There’s a scene in the original Devil Wears Prada where Miranda Priestly explains, with complete contempt, how a designer’s cerulean sweater eventually trickles down to a bargain bin. She means it as a lesson in the invisibility of taste to those who haven’t earned it. But she’s accidentally describing the entire engine of fashion — the way aspiration moves outward, democratizing itself whether the industry intends it to or not.
Twenty years later, two of the biggest mass retailers in the country built collections around the film’s sequel. And the gap between what they made reveals something worth paying attention to: not just how fashion travels, but what retailers actually believe about the people shopping their floors.
Target’s play is clear and executed well: give fans wearable access to the cultural moment, at price points that remove any barrier. The product names alone — “Not Just Blue,” “What Would Miranda Do,” “You Are Not Going to Paris” — are a love letter to people who have seen the original film approximately seventeen times. It’s fan merch that knows its audience, priced to move, and timed perfectly.
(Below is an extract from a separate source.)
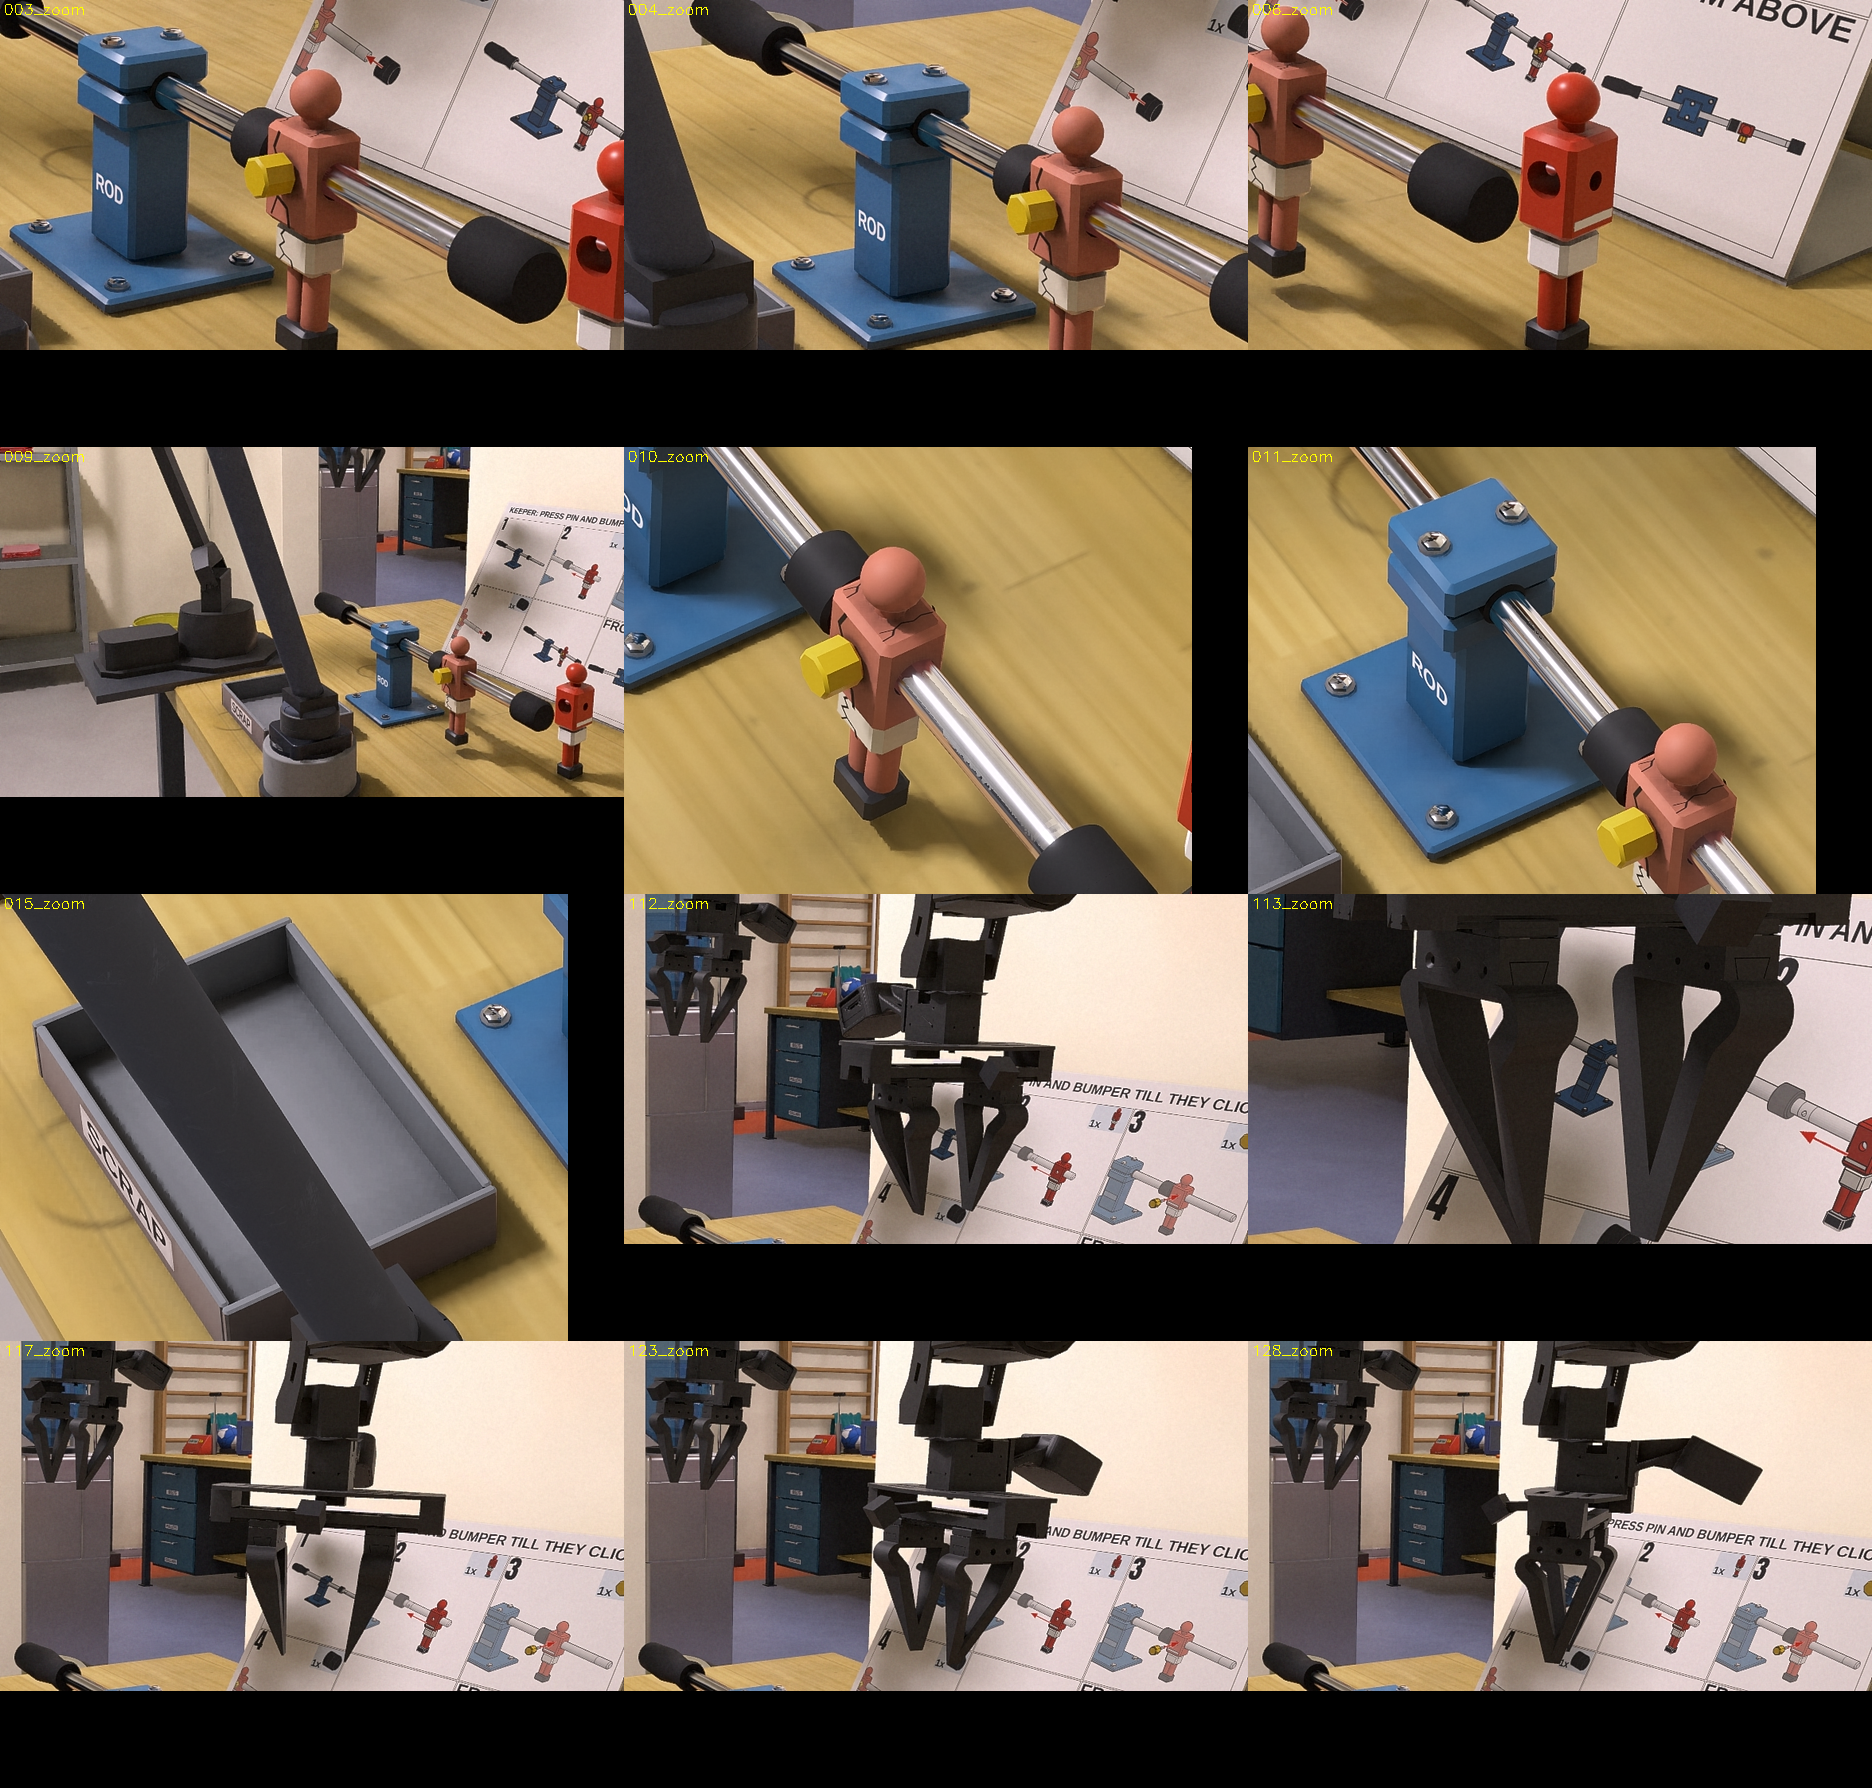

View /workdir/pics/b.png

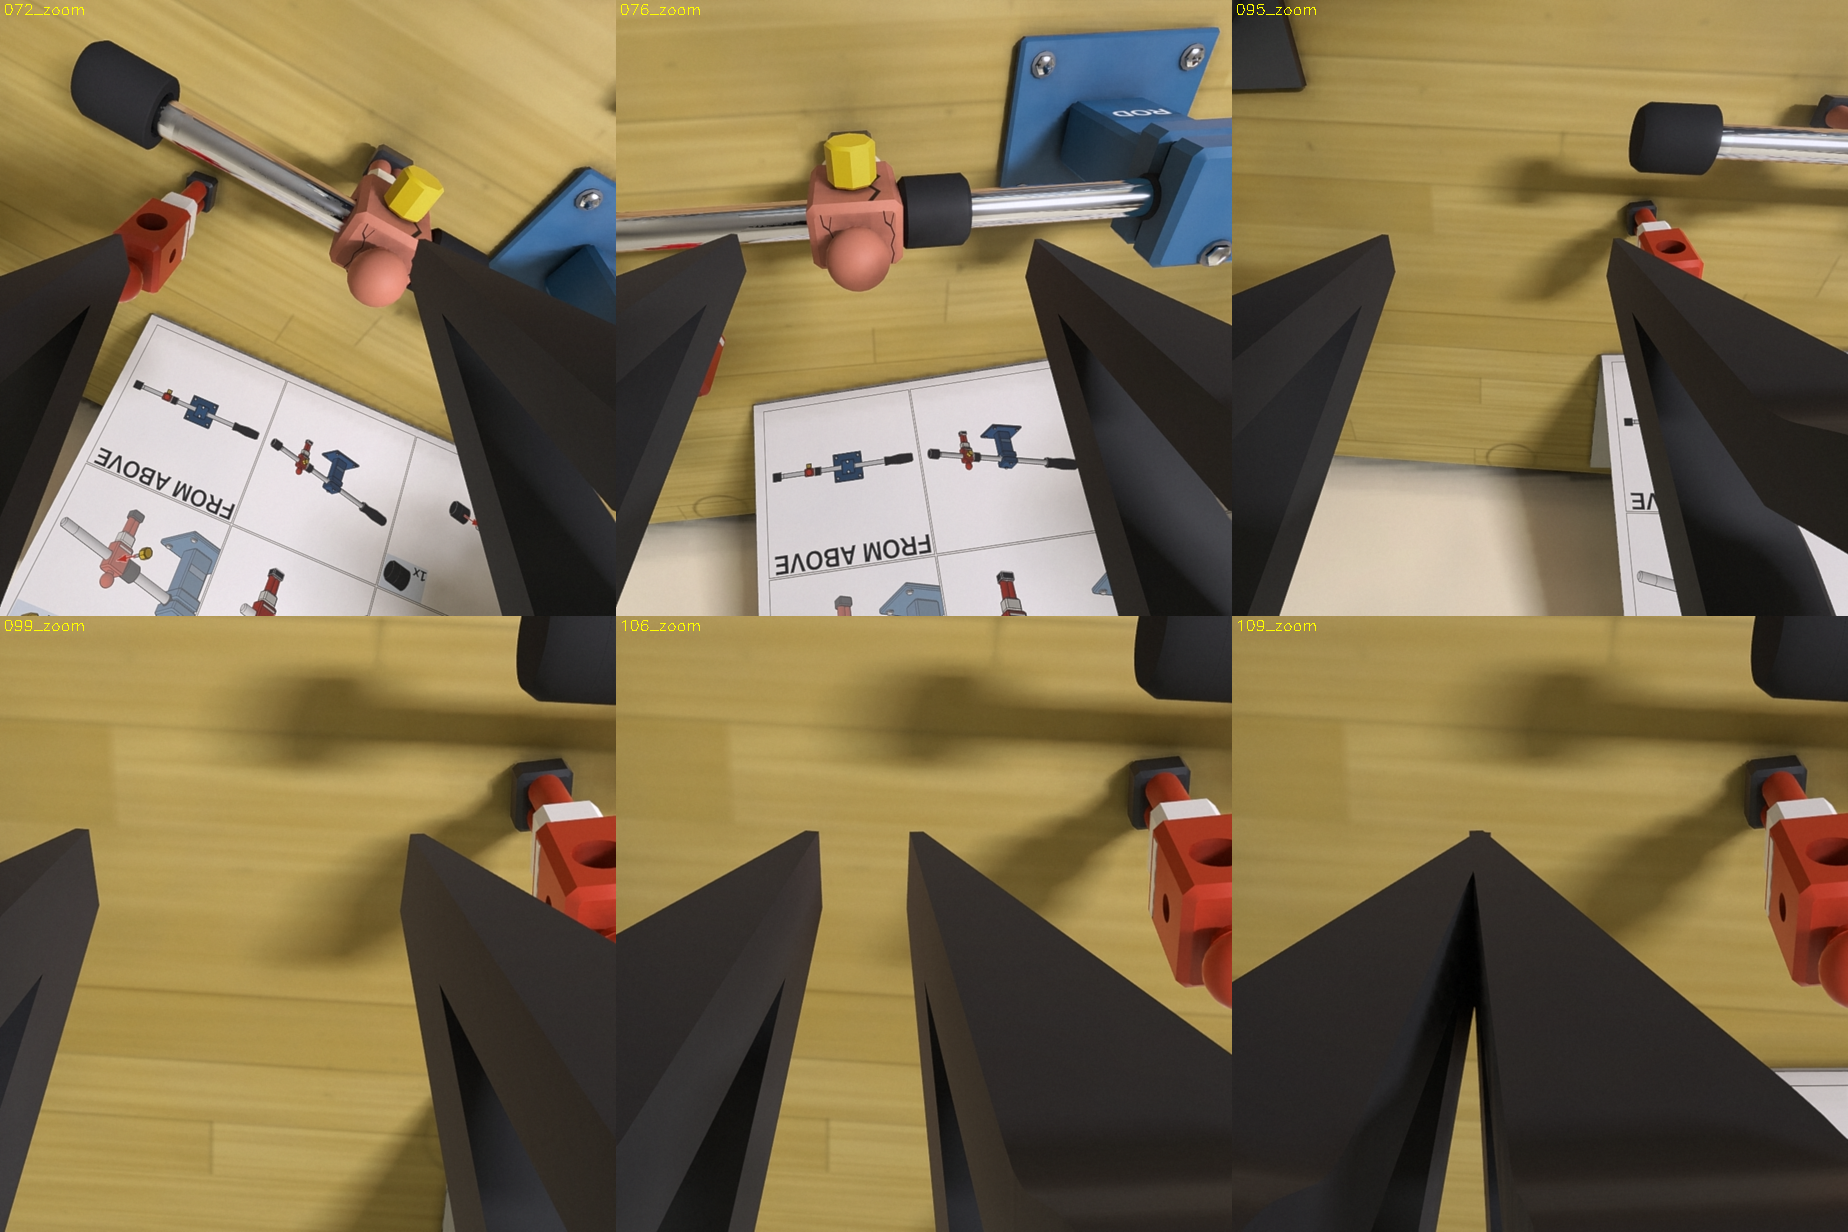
But Walmart did something different. Walmart built a world.
"Walmart didn't ask: how do we sell DWP merchandise? They asked: what would a woman who loves this film actually want to own, wear, and keep?"
The Devil Wears Prada x Scoop collaboration is the clearest signal. Scoop is Walmart’s elevated in-house fashion label — not a licensed merch play, but a brand with a genuine editorial point of view. Pairing it with DWP to produce a lace-up cotton shirt and strappy stiletto heels isn’t nostalgia marketing. It’s a statement about who Walmart’s fashion customer is and what she deserves. The heels at $50 aren’t priced as an afterthought. They’re priced as an attainable version of something she’s been told isn’t for her.
Add in TRESemmé’s “A-List Collection” hairsprays co-branded with the sequel, Tweezerman tweezers packaged in the film’s visual language, and fashion dolls modeled after both Andy and Miranda — and what you have is a retailer treating this IP as a lens, not a logo. Every category asks the same question: how does this film’s world translate into something she can actually bring home?
What this tells us about the customer
For decades, mass retail operated on a polite fiction: that its customers are practical, price-motivated, and aesthetically indifferent. That the woman pushing a cart through Walmart on a Tuesday is thinking about laundry detergent and dinner, not about whether her accessories have a point of view.
That was never true. It was a convenient assumption that let retailers off the hook for the work of actually seeing her.
The woman who shops at Walmart follows trends. She has strong opinions about silhouette and color. She watched the same clips from the sequel on TikTok as everyone else, and she felt the same pull toward the world the film depicts — the fantasy of being dressed well, of moving through rooms where people notice. She just hasn’t always been spoken to.
Both retailers understood the cultural moment. But Walmart's activation asks a harder and more interesting question: not just "what does she want to buy?" but "who does she want to be?" That's the shift from merchandise to meaning — and it's where the most durable retail experiences get built.
Target’s collection will sell well, because nostalgia and accessibility is a reliable formula when the IP is this beloved. But Walmart’s collection will be talked about. A woman who finds a $24 lace-up shirt she loves — one that feels editorial, that she discovered at Walmart — is going to tell someone. She’s going to post it. She’s going to feel something about where she found it.
That feeling is the gap most retailers still haven’t figured out how to create. The brands and stores that do — the ones that make people feel genuinely seen rather than merely served — are the ones that earn loyalty that outlasts any single cultural moment.
Miranda Priestly would never shop at Walmart. But she’d understand exactly what Walmart did here. You take the cultural shorthand of aspiration, strip away the velvet rope, and hand it to the people who wanted it all along. The cerulean sweater finds its way there eventually. The smart retailers just decide to speed up the timeline.